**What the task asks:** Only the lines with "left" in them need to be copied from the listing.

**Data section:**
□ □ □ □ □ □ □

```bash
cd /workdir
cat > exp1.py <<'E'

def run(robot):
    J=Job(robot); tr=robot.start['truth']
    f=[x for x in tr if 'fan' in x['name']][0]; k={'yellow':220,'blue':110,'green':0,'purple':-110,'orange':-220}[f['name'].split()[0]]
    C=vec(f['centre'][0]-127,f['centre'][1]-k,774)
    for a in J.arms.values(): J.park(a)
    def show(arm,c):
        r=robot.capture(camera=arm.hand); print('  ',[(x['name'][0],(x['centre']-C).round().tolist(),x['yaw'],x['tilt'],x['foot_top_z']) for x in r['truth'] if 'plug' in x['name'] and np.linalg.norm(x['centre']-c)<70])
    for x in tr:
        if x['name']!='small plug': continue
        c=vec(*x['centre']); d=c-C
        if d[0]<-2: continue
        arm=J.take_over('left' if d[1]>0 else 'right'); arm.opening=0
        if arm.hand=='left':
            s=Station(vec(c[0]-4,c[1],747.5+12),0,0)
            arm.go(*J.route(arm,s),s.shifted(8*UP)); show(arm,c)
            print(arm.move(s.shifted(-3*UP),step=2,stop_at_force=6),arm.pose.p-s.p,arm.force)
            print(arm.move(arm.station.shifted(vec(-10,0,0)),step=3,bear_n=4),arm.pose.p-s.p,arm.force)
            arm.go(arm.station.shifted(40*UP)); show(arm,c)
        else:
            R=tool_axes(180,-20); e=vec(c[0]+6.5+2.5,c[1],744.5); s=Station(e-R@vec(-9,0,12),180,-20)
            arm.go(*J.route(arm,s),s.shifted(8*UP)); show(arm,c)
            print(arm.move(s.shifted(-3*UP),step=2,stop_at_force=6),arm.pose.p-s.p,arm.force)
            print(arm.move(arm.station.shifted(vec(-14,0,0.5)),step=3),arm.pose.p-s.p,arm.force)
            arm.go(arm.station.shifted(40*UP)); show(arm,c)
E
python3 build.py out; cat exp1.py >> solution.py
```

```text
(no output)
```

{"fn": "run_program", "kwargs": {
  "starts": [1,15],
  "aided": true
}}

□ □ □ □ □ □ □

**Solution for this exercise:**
        arm=J.take_over('left' if d[1]>0 else 'right'); arm.opening=0
        if arm.hand=='left':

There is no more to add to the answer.